It is a fallacy to conclude that the failure to mention something is the equivalent of rejecting it. In looking up the link for the Breckenridge Long article, I happened across some commentary on it.
The commentary noted that Breckenridge Long had failed to mention Minor v Happersett, and therefore the Minor v Happersett case is irrelevant or trivial or something.
As I was reading through the article, I thought to myself, whoever wrote this has less reasoning skills than a monkey with their hand caught in a jar. I looked up the author's name. It was "Squeeke Frome", one of the silliest people i've ever encountered on Free Republic. (Now banned, and for good reason. She was a crackpot of the first order. )
The point is, you can't read too much in the absence of information. A failure to mention something does not preclude it's involvement.
As I mentioned before regarding language, the important aspect is the principle involved, not the language or in this case, the name of the guy who first thought of it. (Actually, Aristotle beat Vattel by thousands of years.)
Several other court cases use the Vattel definition but do not reference the name Vattel, or "law of nations." If it was regarded as American Common law (and Breckenridge Long seemed to think it was) then he didn't need to note it's origin.
Breckenridge Long asserts the citizenship principle of Vattel, whether he mentions the name or not.
Same thing with Madison. (See case of James McClure.)
Long was a Democrat, a partisan with political ambitions of his own.
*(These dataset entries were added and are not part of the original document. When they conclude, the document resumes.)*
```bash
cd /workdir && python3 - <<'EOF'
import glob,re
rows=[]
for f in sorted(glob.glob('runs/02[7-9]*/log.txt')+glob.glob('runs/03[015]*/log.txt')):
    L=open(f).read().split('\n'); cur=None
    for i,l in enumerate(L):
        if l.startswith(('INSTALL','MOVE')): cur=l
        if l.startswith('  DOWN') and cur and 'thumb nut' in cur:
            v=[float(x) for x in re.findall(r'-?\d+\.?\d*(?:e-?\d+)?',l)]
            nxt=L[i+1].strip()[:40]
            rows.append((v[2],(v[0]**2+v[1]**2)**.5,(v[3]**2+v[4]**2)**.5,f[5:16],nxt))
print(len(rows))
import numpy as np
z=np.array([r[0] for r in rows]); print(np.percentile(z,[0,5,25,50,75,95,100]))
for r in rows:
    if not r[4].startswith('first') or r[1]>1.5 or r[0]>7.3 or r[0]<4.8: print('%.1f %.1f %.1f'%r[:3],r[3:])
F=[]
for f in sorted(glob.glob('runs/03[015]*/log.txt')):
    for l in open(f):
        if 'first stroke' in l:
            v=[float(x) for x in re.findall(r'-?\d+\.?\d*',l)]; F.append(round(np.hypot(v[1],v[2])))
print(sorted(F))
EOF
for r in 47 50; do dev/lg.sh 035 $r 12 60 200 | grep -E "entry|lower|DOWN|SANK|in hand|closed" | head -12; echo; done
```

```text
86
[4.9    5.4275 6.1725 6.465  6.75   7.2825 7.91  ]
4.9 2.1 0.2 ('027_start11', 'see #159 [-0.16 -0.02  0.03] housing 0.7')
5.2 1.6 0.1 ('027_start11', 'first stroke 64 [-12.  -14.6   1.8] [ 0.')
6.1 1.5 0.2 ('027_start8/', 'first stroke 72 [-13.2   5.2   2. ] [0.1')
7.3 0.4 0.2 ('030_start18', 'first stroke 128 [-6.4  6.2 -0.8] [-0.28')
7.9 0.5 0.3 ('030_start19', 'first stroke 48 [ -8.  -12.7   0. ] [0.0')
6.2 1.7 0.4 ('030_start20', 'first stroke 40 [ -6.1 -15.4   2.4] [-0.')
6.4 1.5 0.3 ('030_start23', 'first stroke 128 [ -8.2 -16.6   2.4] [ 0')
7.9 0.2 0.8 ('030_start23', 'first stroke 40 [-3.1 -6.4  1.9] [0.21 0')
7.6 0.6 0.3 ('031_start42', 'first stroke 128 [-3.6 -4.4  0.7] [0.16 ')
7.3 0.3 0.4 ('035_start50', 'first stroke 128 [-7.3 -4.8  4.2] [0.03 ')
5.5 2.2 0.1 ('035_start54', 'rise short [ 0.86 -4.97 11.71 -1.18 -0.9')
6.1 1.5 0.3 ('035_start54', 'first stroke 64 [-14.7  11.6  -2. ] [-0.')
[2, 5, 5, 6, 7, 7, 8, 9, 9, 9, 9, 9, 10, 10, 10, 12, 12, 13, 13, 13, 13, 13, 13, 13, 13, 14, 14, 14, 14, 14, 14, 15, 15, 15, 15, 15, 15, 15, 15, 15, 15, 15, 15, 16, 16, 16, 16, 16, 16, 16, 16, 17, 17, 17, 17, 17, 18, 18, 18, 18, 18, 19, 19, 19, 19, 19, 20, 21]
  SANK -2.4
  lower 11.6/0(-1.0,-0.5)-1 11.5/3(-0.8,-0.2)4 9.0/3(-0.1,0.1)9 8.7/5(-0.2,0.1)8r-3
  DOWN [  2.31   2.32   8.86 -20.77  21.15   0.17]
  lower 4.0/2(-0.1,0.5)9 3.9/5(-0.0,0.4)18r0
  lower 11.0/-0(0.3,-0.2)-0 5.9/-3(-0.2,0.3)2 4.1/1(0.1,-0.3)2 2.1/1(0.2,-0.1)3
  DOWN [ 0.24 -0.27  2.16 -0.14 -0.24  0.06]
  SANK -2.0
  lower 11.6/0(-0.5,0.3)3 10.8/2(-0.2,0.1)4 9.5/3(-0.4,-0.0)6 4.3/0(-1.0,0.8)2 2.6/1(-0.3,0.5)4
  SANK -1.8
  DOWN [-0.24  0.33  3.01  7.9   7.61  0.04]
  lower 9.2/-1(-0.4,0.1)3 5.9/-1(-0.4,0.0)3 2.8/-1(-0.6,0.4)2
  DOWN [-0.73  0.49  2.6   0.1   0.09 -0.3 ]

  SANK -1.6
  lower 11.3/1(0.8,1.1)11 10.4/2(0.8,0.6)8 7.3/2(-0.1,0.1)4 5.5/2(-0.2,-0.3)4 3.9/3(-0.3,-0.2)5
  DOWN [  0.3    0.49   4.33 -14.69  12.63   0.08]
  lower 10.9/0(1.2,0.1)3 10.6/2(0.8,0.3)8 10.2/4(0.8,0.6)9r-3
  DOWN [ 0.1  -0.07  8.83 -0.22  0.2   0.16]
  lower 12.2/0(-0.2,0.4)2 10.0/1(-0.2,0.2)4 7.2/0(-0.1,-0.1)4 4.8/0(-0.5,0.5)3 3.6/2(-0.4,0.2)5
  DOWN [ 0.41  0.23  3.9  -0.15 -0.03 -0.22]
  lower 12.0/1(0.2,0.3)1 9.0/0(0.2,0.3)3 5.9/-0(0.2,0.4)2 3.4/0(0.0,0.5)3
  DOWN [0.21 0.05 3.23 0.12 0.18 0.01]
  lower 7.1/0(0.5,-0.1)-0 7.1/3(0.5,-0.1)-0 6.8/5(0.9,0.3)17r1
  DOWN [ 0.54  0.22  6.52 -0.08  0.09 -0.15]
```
His motives for raising questions about the eligibility of the Republican nominee in an election year are probably no more complicated than that. But, then, maybe partisanship is the only reason that anyone has ever become interested in this NBC issue. ;-)
Believing as I do that the NBC standard is a constitutional standard to be applied by constitutionally-selected electors free from any interference by our national judicial or legislative branches, I don't look to the Congress or to the federal courts for authoritative guidance as to the precise meaning of the standard. The Supreme Court has never even considered overruling the decisions of electors. For good reasons, the justices limit their participation to just showing up for the inaugural celebrations and helping with the oaths of office.